It was true, and after spending the morning and afternoon around his spiritual form and interacting with the ghost of an older man she’d stumbled across in the hallway after going to the bathroom earlier, she was starting to feel the first signs of low blood sugar.
She’d need to eat something much more substantial when she got home, but she settled on demolishing a bag of Cheetos and a Snickers bar, happily sitting next to Asher when he shifted over to make room for her.
“It will be nice not to get shaky and nauseous anymore when I’m around you for too long,” she said after her last bite of the Snickers.
“I certainly hope not,” he replied. “Making girls nauseous isn’t exactly something to brag about.”
Riley chuckled. “You’re ridiculous.”
“Not nearly as ridiculous as mayonnaise sandwiches,” he pointed out with a tired grin.
“True,” she murmured before resting her head on his shoulder.
He wrapped his arm around her and pulled her close. She wasn’t sure when or how they fell asleep, but that’s how Asher’s parents and Riley’s mother found them. She was too tired to be embarrassed, and Asher barely stirred when she climbed out of the bed.
“Ready to go home?” Edith asked quietly.
Riley smothered a yawn and nodded. She looked at Asher one last time. His lips were parted in his sleep, and despite everything he’d been through, he looked peaceful, calm. His parents had moved to sit beside him, their eyes locked onto him with wonder.
Riley knew how much this meant to Asher’s parents, but she also knew how significant it was for him. His parents were looking at him, seeing him, and when his mom gently placed her hand over her son’s, her hand didn’t pass through his. It was perhaps the best sight that Riley had ever witnessed.
34
Asher hadn’t realized how much he’d missed food until the taste of bacon hit his tongue the next morning. He’d gone weeks without eating, but he’d been too preoccupied with missing his family and friends to miss something as trivial as food. However, when he had that first bite of bacon, he was pretty sure he heard fireworks going off. It was that good. Nowhere near as perfect as the taste of Riley’s lips, but amazing nonetheless.
Speaking of Riley, Asher wondered if she’d come and visit him. He’d fallen asleep before he could get another moment alone with her, and it wasn’t as though he had her number to call her. He needed to thank her again, and he wanted to ask her how her cheek was. And, if Asher were honest, he also wanted to pick up where they’d left off when Chris and Ella had interrupted them.
He’d do just about anything to get out of the hospital right then and there and drive to her house. He could picture walking into her bedroom, marching right up to her, and thanking her by lifting her off her feet and kissing her until she was panting against his lips.

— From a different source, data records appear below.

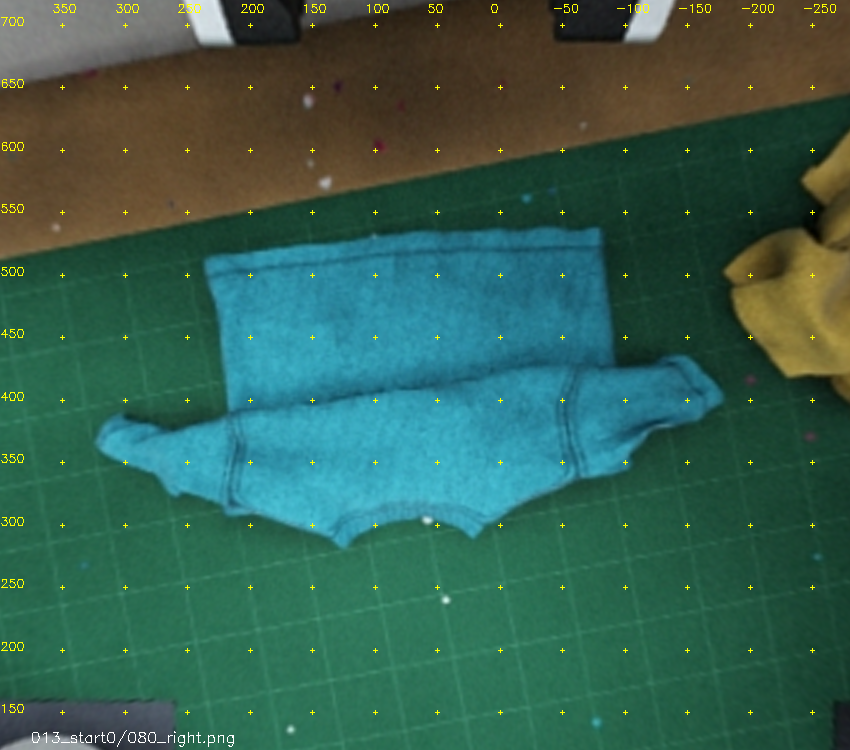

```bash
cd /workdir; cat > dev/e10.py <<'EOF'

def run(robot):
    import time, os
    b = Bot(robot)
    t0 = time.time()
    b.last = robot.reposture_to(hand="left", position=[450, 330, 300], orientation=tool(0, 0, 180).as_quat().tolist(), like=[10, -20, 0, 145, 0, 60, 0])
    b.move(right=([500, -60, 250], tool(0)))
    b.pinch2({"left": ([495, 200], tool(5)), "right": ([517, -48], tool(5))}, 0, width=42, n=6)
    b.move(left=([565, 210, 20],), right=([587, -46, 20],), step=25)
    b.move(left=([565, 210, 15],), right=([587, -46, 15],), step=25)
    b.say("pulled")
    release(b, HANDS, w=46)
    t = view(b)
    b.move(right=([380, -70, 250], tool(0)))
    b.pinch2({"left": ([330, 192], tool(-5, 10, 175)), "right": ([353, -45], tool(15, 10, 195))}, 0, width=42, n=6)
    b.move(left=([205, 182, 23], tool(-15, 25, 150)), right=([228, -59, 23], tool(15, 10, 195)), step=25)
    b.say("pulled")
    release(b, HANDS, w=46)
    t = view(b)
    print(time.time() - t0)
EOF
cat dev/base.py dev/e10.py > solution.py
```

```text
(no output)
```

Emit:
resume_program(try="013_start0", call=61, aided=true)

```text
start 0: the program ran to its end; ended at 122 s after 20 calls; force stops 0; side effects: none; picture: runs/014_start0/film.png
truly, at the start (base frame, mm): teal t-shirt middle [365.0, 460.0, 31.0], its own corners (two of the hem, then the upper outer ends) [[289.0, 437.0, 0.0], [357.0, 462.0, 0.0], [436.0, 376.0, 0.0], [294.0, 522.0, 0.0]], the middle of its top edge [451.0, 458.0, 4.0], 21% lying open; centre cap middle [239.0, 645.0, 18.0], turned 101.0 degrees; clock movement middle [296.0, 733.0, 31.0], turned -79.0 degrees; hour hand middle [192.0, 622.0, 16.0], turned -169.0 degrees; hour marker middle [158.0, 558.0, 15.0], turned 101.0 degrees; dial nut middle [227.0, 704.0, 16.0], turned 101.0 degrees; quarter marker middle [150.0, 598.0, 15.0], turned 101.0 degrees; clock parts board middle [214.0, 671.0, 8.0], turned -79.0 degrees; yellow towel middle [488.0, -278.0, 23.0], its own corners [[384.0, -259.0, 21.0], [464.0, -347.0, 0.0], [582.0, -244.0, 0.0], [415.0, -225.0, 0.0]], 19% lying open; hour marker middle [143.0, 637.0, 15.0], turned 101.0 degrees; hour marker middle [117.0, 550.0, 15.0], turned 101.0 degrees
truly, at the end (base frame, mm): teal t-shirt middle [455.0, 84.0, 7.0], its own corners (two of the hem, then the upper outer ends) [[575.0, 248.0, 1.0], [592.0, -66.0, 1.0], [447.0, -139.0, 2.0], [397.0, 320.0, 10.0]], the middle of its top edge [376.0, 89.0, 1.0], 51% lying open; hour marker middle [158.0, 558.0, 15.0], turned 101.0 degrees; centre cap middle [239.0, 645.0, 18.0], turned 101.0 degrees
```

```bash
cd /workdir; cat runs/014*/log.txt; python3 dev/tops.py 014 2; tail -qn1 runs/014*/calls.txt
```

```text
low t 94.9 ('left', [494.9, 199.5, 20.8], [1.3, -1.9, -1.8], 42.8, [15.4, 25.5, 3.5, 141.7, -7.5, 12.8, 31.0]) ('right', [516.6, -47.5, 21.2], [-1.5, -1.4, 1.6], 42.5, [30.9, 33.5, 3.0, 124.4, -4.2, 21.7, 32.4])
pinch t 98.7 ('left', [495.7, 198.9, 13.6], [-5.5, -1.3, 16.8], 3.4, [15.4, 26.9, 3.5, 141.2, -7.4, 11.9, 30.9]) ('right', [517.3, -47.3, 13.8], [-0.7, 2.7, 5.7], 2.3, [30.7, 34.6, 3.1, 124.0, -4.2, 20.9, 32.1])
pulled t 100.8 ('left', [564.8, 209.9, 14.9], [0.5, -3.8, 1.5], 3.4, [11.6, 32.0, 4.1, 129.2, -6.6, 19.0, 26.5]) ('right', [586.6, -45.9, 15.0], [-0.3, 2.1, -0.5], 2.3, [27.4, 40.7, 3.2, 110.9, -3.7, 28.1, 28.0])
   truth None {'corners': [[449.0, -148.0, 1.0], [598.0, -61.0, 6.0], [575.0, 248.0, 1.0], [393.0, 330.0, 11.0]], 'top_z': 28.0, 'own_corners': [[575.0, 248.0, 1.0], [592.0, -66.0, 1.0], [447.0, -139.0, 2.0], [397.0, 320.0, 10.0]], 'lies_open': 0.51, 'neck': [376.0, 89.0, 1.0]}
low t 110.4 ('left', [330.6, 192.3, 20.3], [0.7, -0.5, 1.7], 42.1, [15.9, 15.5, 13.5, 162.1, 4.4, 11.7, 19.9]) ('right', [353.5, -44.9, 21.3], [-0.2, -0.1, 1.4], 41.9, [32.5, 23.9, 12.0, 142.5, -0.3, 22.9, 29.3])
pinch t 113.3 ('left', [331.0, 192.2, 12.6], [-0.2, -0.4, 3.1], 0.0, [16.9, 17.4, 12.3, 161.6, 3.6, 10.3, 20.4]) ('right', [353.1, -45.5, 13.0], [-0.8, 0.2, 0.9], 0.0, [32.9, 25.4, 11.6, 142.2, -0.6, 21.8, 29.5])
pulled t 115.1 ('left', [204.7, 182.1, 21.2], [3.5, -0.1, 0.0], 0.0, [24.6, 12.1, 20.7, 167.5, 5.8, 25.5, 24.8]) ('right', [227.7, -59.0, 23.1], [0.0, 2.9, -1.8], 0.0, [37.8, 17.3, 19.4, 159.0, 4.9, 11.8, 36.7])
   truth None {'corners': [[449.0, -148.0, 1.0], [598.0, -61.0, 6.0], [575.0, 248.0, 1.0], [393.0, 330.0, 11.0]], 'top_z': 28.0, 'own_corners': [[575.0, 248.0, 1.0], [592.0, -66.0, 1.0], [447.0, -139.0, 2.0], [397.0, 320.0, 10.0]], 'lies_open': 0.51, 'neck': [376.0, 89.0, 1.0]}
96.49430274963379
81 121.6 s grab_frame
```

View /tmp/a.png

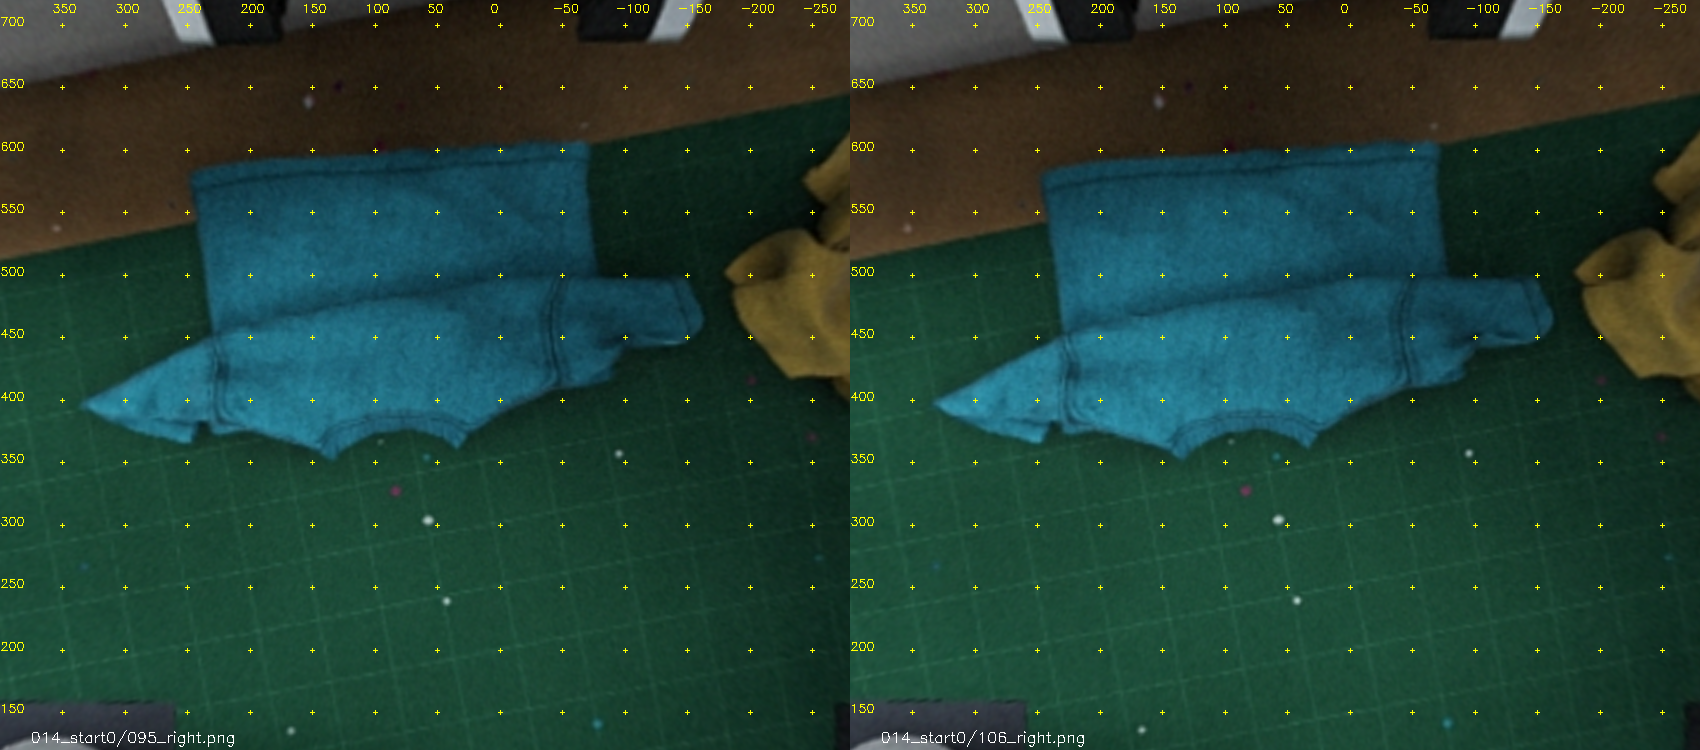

He’d pull back, tug her earlobe between his teeth, and breathe in the scent of her shampoo—the subtle smell of berries had hit his nose the previous day for the first time, but he already loved it. Smell was another sense that he hadn’t realized how much he’d missed.
Then he’d move them to the bed and lower his mouth to the curve of her neck, kissing his way down her body until he reached—
“Asher?”
He blinked, bringing himself back to the present. “Sorry, what were you saying?” he asked the detective who’d shown up at Ella’s house after the incident with the watch.
He’d come by to ask a few more questions, and Asher really should have been paying more attention.
“Did he ever tell you what he was planning to do with you?”
“He never said, but based on the fact that he kept me tied up and gagged in the middle of a pentagram, I’m thinking something along the lines of a human sacrifice.”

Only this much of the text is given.